Monday, November 24, 2008

Proposition Hate

Transcript from the Vice-Presidential debate, which precluded the recent passage of Proposition 8 in California:

GWEN IFILL (Moderator):
Senator Biden, do you support granting same-sex benefits to couples?

JOE BIDEN:
Absolutely positively. Look, in an Obama-Biden administration, there will be absolutely no distinction from a constitutional standpoint or a legal standpoint between a same-sex and a heterosexual couple.

It's what the Constitution calls for. And so we do support it. We do support making sure that committed couples in a same-sex marriage are guaranteed the same constitutional benefits as it relates to their property rights, their rights of visitation, their rights to insurance, their rights of ownership as heterosexual couples do.

IFILL:
Senator, do you support gay marriage?

BIDEN:
No.
_______________________________________________

The bizarre nature of that moment (effusive human rights defense followed by uni-syllabic dismissal) shows, once again, how political expediency trumps common decency. It also proves that religious hysteria is the vicious undertow to many of our civil issues.

Let us recount, and easily rebut, some of the “arguments” against gay marriage:

1) Marriage is about procreation.
By all means, let us ban marriage for infertile couples as well. Menopausal? You’re finished. Impotent? Sorry, Viagra Vick…no wife for you.

If you believe that those who cannot conceive children should not be denied the right to marriage, then why make a case against the gay population for the same reason? Further, it has been proven, time and time again, that children raised in gay households have no more difficulties -- in terms of sexual orientation or future success -- than those of heterosexual unions. According to Bureau of Census statistics, "twenty-five percent of children today are born out-of-wedlock to single women, mostly young, minority, and impoverished; half of all marriages end in divorce; and married couples with children now make up only twenty-six percent of United States households. It is unrealistic to pretend that children can only be successfully reared in an idealized concept of family, the product of nostalgia for a time long past." [Columbia Law Review, April 1999. (Social Norms and Judicial Decisionmaking: Examining the Role of Naratives in Same-Sex Adoption Cases. Lexis-Nexis 3/27/01).]

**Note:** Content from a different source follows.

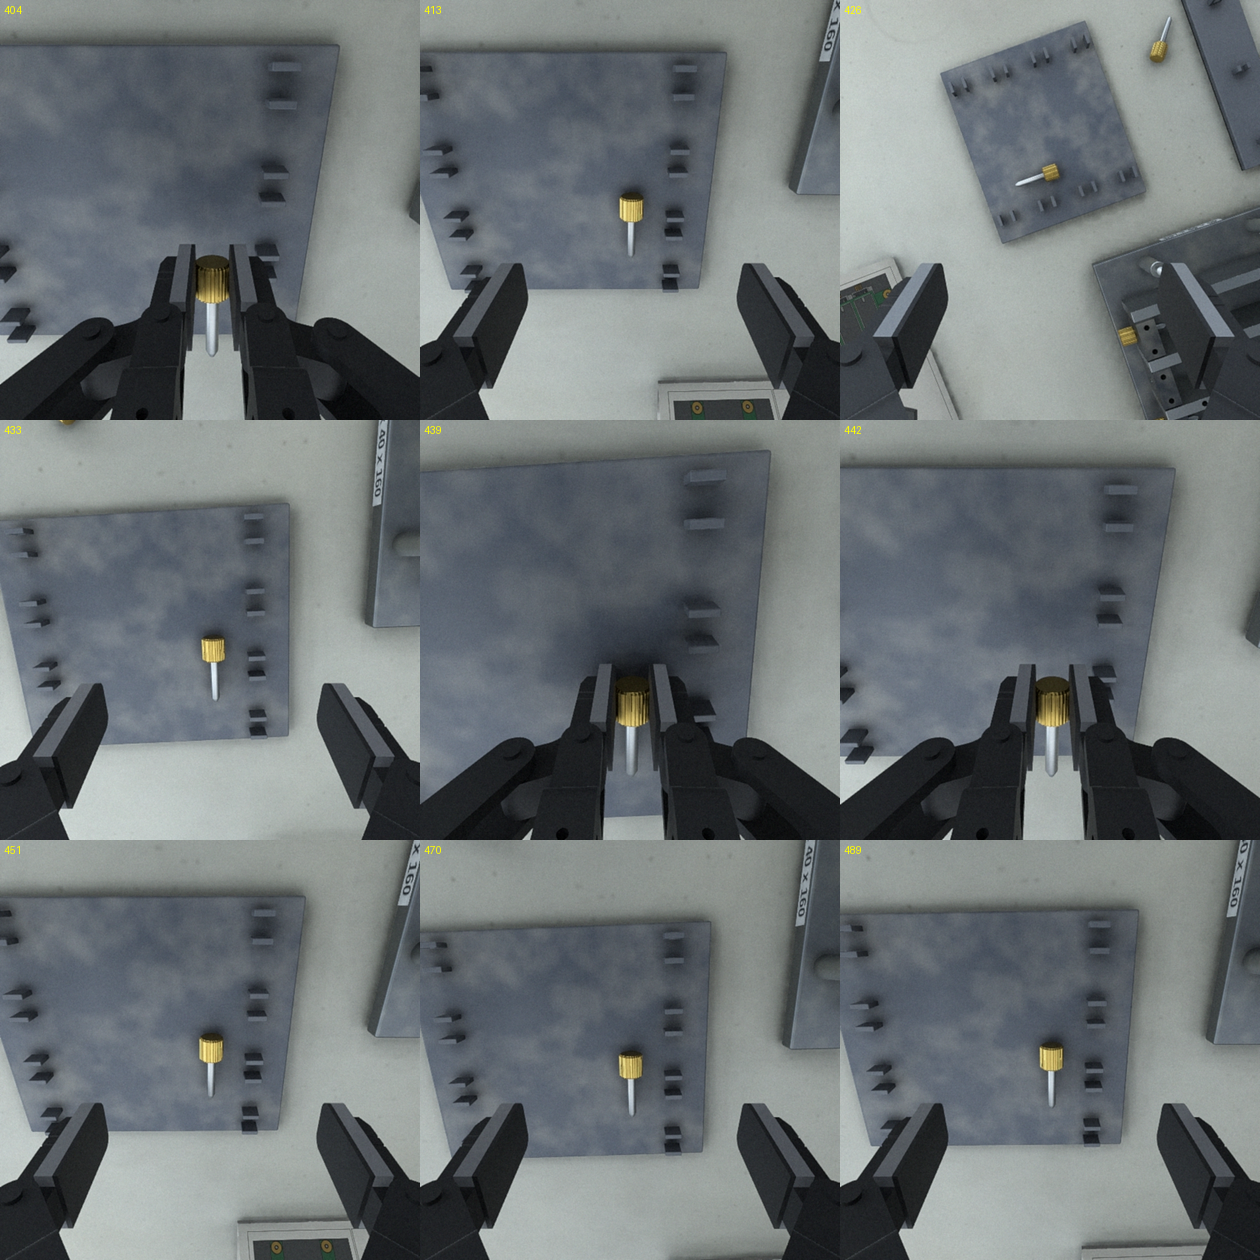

2) It is an affront to the institution of marriage.
That was the same argument made in support of the illegality of whites marrying blacks, and no right-minded person still stands by that ghastly vestige. And how often do we hear variations of this argument: "If we let a man marry a man, what's next? A man marrying a dog?" Marriage -- like slavery, a woman's right to vote, equal pay and so on -- was never on a slippery slope. It is on an evolutionary and righteous continuum. Besides, many a heterosexual marriage is an affront as well. Larry King, anyone?

3) The majority of Americans are against it.
True – the latest polls indicate that 61% of Americans do not favor gay marriage. But our government’s job is to protect the rights of all of us, including those that are gay, not to uphold the irrational prejudices of the masses, as California is doing in this case.

4) Being gay is a choice.
Right. Gay people want to be hated and ridiculed. No, science has made it quite clear that sexuality is innate. Simon LeVay indicated a clear difference in hypothamic structure between homosexual and heterosexual men. Dean Hamer, a Harvard trained geneticist, looked at 40 families with two gay brothers. Hamer and his team found evidence in 33 of the pairs for a genetically maternal influence in the determination of male homosexuality. Hundreds of other, agenda-less studies point in the same direction.

Nonetheless, I find that having to come up with a "no choice" argument is, in and of itself, offensive and patronizing (the poor gays...they can't help their deviant behavior). Would it be acceptable to discriminate against homosexuals if their orientation was a choice?

If you have to think twice before answering this question, shame on you and your fellow, Bible-enabled bigots.